King Arthur’s Round Table: an archaeological investigation
Martin Biddle et al., (Boydell Press, 2000)

The vast wooden disk known as King Arthur’s Round Table has hung on the wall of the great Hall of Winchester Castle for six hundred years. But what is it? Was it ever a table? When was it made? Why is it hanging on the wall? When was it painted with the famous image it now bears? And why at Winchester? In 1976 the Round Table was taken down from the wall and thoroughly examined by a team of historians and scientists assembled by Martin Biddle, and its history began to emerge. Built in the reign of Edward I, it was probably the centrepiece of a feast held at Winchester after a forgotten tournament celebrating marriage plans for the king’s children; Edward III, founder of the Order of the Garter, had the top hung up in the castle hall as a symbol of his interest in the chivalric idea of the company of Arthur’s Round Table; Henry VIII had it painted and used the figure of Arthur to support his claim to be arbiter of European power. This most enigmatic of objects at last yields up these and other secrets to scientific analysis and historical deduction.

Reviews

‘It is doubtful whether any artifact, including the Shroud of Turin, has been more thoroughly examined in the interests of art, literature, history, science, and technology. … Martin Biddle’s forty-year devotion to Winchester Archaeology has culminated in a work of exceptional scholarship that will engross the expert and the common reader.’
Prof. Muriel A. Whitaker, Albion (2002)

‘… a meticulously detailed and accurate archaeological analysis … highly accessible and readable. … Every Arthurian scholar will wish to have a copy of this book close to hand. It does great credit to the authors and the publishers.’
Prof. Greg Waite, The Medieval Review (2002)

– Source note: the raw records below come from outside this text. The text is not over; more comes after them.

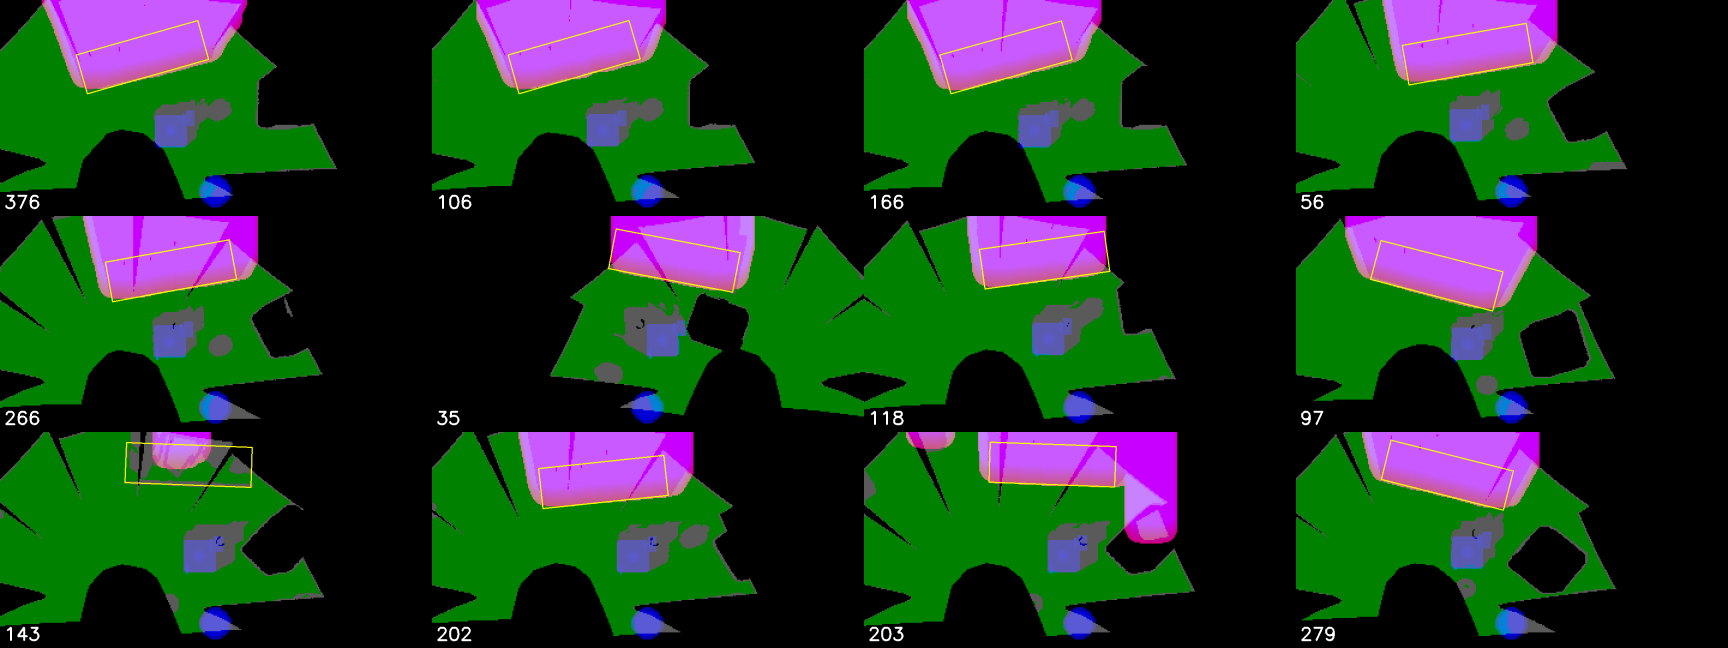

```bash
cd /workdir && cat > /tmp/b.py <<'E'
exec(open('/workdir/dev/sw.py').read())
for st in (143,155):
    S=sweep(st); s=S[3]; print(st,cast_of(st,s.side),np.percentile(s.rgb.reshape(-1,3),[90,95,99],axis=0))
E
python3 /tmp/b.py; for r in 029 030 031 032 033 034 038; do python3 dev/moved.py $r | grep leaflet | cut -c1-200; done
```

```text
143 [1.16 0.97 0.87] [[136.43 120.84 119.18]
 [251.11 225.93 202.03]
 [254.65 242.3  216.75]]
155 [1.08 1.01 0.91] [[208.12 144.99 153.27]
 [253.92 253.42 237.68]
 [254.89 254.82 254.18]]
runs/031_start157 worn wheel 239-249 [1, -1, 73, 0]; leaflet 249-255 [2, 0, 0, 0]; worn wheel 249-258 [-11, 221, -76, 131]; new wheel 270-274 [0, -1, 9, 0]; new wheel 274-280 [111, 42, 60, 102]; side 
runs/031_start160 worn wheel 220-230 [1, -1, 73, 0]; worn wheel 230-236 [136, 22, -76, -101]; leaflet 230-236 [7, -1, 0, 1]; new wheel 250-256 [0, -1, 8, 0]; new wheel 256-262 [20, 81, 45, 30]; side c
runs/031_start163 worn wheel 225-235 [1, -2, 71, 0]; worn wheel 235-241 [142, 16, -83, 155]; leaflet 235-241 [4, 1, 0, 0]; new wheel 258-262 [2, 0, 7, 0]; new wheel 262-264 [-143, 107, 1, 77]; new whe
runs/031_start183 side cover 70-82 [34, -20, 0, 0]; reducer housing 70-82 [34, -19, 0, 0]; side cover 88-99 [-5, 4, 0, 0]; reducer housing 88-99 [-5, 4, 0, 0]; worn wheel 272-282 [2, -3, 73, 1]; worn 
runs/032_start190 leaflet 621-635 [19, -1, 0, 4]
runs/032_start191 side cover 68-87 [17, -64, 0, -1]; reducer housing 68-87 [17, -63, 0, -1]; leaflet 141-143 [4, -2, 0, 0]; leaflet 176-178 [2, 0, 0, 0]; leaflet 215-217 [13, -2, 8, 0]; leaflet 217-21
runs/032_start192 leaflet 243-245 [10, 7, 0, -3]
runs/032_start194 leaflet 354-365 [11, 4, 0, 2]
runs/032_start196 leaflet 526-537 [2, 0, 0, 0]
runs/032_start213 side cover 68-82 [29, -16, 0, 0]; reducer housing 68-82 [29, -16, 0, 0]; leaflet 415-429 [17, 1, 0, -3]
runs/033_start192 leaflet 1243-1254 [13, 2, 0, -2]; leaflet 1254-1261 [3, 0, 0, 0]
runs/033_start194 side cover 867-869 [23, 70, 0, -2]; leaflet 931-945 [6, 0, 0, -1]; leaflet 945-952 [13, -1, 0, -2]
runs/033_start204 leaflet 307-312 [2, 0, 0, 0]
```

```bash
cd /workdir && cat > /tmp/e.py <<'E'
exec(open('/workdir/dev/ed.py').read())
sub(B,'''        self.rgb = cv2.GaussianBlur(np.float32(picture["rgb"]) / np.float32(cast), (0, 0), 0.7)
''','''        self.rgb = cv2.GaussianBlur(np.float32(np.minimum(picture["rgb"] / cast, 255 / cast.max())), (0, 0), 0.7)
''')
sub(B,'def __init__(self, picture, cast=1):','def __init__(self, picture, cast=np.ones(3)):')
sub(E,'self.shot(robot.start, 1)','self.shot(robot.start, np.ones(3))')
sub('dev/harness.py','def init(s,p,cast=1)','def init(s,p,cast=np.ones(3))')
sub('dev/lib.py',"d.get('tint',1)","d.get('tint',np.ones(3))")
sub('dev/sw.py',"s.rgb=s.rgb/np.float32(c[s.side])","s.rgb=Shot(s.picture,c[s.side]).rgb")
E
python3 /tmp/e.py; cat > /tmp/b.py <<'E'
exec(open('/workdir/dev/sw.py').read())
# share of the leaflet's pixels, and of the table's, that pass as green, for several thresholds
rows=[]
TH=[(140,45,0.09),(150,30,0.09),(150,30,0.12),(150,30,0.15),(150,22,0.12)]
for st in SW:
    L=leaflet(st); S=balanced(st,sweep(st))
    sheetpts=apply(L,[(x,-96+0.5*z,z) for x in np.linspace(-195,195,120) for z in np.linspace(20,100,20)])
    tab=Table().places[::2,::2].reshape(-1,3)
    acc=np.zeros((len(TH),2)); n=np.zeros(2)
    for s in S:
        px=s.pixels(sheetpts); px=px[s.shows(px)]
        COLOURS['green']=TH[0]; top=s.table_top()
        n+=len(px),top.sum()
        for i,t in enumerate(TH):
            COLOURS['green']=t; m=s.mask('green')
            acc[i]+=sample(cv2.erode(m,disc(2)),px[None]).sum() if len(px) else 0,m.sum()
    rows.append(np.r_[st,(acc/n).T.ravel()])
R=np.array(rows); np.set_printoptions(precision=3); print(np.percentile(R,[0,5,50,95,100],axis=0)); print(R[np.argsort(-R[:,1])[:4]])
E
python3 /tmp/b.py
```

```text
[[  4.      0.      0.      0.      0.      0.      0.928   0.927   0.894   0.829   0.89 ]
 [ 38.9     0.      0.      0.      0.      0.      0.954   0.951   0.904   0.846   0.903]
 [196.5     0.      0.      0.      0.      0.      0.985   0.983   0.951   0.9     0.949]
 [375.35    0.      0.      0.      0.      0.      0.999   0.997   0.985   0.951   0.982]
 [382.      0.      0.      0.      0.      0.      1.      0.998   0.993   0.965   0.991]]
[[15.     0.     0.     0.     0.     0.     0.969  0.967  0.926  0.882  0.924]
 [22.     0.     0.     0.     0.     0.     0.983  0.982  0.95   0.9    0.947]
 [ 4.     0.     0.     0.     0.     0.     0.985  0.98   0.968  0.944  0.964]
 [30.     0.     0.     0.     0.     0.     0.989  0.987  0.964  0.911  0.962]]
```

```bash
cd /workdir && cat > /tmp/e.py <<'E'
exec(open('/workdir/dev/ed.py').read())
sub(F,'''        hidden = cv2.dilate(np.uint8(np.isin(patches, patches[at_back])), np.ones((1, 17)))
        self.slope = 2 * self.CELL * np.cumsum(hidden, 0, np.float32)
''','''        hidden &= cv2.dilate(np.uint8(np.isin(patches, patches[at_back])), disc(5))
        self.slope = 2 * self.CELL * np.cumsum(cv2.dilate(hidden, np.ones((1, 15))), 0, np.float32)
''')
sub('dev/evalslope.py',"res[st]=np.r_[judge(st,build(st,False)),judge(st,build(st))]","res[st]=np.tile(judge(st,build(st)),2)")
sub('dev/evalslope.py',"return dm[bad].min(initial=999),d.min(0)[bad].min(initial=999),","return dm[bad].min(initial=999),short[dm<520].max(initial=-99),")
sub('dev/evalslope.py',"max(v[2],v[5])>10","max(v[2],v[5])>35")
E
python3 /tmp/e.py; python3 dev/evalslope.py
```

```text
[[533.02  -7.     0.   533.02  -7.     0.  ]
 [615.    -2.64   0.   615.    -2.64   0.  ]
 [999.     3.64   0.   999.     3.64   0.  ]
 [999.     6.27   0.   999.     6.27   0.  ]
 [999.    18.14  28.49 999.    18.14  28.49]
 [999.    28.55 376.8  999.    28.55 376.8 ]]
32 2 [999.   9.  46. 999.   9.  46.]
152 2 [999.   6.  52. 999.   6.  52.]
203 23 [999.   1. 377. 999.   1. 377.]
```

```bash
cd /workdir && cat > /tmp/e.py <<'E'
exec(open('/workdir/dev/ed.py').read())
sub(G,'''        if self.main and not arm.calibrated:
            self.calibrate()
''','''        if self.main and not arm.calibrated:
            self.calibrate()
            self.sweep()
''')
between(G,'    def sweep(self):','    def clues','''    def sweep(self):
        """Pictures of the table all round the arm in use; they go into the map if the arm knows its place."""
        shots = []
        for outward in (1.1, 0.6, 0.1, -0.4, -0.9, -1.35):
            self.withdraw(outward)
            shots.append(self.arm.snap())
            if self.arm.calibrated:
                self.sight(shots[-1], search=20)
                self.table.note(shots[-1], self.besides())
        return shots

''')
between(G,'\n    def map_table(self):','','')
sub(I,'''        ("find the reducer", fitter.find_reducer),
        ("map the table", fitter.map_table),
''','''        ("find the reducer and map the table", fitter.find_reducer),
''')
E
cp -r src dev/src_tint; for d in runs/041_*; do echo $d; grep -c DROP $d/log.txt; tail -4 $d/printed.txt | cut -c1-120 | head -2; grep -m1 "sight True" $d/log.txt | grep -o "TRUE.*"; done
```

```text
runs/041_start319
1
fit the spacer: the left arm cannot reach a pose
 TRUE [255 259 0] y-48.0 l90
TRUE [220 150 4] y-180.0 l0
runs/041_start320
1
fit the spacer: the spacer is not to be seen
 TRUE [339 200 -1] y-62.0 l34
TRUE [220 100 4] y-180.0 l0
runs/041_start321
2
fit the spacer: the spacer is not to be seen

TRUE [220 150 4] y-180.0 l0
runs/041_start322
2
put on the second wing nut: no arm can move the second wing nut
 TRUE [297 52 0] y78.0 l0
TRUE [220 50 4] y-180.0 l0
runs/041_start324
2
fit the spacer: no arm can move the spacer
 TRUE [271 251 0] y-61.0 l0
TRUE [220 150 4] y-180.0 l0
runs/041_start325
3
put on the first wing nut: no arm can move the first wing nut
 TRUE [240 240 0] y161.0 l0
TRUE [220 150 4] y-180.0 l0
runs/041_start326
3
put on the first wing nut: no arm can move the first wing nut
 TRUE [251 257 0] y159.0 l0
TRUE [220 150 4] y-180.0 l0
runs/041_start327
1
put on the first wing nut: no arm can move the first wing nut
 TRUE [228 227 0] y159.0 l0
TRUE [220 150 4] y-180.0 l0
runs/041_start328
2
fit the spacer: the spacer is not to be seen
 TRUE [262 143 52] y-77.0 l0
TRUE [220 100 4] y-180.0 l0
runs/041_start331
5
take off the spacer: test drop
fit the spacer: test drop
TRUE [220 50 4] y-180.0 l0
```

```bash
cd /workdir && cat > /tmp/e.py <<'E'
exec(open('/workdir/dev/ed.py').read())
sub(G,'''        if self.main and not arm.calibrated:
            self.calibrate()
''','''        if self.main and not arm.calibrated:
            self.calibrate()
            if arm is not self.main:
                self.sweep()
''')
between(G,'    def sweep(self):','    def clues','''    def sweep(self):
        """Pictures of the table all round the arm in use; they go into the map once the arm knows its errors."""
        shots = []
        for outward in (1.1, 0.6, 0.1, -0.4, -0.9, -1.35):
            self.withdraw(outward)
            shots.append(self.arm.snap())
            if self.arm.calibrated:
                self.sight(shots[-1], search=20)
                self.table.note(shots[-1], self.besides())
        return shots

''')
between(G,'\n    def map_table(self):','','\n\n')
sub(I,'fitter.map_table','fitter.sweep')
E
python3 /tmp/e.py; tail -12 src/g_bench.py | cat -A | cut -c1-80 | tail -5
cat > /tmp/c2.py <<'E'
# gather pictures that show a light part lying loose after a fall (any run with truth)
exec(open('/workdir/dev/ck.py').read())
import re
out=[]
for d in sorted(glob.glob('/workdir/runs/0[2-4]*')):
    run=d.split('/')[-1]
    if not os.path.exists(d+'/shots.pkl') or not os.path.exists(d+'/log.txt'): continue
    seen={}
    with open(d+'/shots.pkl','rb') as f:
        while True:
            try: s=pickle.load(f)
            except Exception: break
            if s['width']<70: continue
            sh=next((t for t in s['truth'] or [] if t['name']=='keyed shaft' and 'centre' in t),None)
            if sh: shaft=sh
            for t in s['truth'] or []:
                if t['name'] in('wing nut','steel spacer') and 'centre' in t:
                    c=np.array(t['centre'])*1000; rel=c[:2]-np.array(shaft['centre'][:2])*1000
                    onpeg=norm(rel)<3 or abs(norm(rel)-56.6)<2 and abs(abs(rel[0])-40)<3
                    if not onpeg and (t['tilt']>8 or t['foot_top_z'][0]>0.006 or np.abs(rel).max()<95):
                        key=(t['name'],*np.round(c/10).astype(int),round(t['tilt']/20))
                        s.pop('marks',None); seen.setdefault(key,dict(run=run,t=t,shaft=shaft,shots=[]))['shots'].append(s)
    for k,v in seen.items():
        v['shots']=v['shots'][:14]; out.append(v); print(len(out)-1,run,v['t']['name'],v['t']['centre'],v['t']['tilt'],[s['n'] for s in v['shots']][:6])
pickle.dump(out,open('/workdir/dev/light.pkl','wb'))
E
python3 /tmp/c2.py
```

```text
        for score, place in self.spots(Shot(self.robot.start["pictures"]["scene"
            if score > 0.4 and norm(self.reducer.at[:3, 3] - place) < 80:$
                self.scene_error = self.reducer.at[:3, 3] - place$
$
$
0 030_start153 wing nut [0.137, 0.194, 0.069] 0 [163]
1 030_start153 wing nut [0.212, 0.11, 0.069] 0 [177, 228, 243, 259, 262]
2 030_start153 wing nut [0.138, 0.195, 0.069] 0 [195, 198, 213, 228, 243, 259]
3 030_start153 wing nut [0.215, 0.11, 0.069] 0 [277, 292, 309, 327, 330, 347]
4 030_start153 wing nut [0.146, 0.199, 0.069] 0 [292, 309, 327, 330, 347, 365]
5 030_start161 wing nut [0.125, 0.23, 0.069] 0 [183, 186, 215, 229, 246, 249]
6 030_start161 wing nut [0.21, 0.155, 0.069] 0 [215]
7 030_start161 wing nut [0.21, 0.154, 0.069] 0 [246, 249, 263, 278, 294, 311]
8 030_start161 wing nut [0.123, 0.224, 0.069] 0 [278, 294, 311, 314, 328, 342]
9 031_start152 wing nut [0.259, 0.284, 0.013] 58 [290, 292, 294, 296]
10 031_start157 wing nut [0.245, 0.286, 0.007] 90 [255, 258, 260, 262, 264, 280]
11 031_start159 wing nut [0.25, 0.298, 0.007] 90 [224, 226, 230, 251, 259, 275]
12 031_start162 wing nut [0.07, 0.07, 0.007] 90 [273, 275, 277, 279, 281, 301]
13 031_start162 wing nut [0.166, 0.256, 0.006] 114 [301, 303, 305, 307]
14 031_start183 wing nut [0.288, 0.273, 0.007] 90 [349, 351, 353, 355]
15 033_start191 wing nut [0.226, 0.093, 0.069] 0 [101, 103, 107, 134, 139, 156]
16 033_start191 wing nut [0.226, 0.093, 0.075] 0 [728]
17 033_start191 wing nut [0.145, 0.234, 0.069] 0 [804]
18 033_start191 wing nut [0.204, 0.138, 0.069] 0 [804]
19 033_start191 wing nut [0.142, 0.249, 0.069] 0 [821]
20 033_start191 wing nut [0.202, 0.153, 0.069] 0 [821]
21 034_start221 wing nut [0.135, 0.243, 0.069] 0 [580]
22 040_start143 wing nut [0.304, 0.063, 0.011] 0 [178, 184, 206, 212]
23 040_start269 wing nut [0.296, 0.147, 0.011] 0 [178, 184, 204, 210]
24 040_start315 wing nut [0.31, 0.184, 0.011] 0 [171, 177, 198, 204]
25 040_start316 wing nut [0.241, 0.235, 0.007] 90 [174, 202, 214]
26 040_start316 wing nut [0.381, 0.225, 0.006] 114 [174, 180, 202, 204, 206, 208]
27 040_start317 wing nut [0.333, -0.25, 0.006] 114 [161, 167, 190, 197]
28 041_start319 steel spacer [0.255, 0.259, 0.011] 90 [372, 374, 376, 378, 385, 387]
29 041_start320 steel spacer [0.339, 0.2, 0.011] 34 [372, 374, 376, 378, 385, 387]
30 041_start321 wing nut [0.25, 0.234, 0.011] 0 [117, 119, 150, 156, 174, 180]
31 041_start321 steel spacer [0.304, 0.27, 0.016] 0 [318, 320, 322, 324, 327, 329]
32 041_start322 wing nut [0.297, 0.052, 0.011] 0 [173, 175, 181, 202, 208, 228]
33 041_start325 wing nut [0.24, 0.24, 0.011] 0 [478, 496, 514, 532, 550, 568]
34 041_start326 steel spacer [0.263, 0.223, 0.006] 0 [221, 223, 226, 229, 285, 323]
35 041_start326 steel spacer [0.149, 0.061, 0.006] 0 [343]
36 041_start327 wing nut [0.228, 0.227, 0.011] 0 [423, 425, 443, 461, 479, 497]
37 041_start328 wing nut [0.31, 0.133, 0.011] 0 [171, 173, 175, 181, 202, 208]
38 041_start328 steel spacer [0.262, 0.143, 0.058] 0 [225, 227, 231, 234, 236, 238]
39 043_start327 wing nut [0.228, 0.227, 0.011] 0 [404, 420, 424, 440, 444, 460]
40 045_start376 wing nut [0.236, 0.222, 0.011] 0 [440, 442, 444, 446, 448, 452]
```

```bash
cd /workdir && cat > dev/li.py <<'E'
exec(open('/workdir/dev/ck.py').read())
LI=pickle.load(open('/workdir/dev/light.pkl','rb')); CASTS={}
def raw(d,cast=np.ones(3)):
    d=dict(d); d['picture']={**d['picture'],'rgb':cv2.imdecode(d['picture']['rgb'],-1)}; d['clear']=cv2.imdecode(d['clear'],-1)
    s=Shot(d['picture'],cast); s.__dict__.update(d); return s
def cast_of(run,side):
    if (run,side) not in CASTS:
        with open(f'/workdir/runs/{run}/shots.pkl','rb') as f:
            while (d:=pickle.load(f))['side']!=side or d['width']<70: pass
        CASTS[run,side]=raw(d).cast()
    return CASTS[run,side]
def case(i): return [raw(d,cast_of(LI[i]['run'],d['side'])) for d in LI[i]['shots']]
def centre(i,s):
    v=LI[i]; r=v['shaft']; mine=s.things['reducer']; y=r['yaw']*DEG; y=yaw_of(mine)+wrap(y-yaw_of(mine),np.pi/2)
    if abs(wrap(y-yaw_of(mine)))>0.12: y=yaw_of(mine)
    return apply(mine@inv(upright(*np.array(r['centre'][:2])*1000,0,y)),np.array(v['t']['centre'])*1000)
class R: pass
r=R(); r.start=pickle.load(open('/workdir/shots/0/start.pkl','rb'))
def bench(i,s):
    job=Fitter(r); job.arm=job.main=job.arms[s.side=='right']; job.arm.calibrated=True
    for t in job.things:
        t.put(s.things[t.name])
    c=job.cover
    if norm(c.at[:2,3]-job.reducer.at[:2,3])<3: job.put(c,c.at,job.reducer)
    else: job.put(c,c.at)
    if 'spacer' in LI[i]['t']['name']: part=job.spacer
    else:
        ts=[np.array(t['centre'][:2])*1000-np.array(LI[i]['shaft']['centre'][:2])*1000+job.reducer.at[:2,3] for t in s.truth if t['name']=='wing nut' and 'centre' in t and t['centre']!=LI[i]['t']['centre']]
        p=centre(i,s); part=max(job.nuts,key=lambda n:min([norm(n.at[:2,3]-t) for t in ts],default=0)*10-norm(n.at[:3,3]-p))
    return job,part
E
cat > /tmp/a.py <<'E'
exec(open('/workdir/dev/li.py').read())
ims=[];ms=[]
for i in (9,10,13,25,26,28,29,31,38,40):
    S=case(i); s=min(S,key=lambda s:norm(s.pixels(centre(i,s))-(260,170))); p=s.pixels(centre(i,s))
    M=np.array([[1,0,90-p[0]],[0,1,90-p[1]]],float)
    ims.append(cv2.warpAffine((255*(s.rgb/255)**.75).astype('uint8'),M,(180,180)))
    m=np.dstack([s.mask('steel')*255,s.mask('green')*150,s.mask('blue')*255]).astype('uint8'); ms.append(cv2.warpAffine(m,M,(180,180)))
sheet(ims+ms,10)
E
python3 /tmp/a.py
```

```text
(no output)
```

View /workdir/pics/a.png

‘This magnificent book, the work of eighteen authors with Martin Biddle at the helm … Beyond the Table’s intrinsic interest, the book is an extraordinary tour de force of archaeological, scientific, art-historical and historical collaboration. … What in other hands would have been merely a technical report is made a window on a lost visual world.’
Dr. John Blair, English Historical Review (2003)

‘This book is an absorbing odyssey, providing a wealth of variations on a single theme. One can only admire the skills of the conductor, who has stuck to his last for a quarter of a century, and the professionalism of his team of contributors. They have turned a potentially dry subject into a page-turner.’